I know that these things bring up all these fears. All you can do is make sure that you have “things in order.”
Do you know where policies are, and what you all have?
What would you lose if your H suddenly died (besides, of course, HIM.)?
Would you lose your health insurance?
I don’t know how loans work when one spouse dies. If both are on the loan, then I assume the surviving spouse just pays? What if only one spouse’s name is on a loan? would the other spouse be ordered to “settle up”?
Nearly 2 weeks ago, the spouse of SIL’s sister suddenly died. He had been in very good health. He was bike-riding with their DD and he became winded. He didn’t want to call 911, but his wife finally convinced the DD to call. There was a blood clot and the hospital couldn’t do whatever they’re supposed to do with the balloon and he died. This all happened within about an hour. The family is in shock. He was in his late 50s and in “excellent health”. He was the bread-winner. I hope he had good life-insurance.

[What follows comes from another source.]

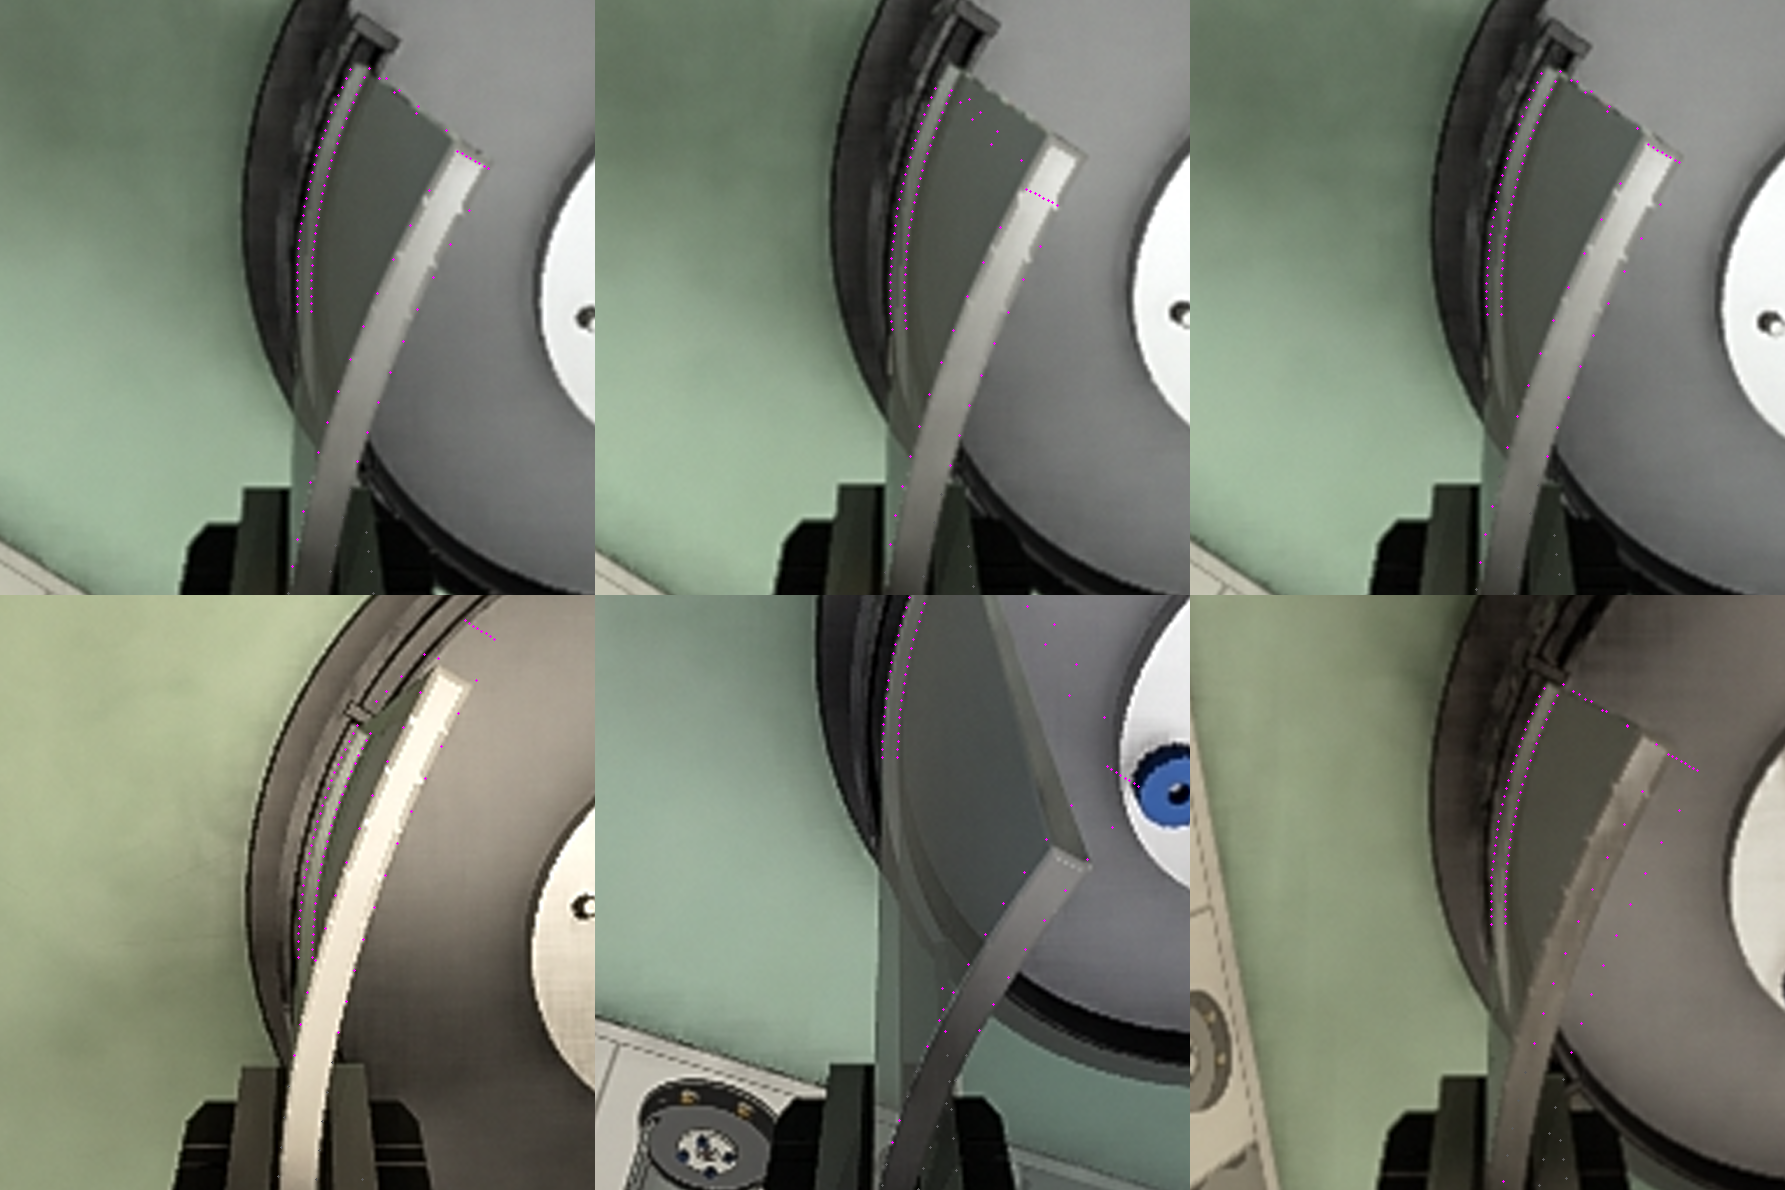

VAbluebird, I am so sorry about your friend’s spouse. After my cardiac arrest, I started putting together a list of all our accounts, insurance policies, etc. for DH and the kids. I tend to do the day to day financial stuff.
Most important advice I’ve heard is to not make any quick decisions. Folks need time to grieve and reassess what they want and need.
From what my friends have told me, DH was pretty gobsmacked when no one knew if I would pull through. I don’t think anyone is ever emotionally prepared for a sudden loss.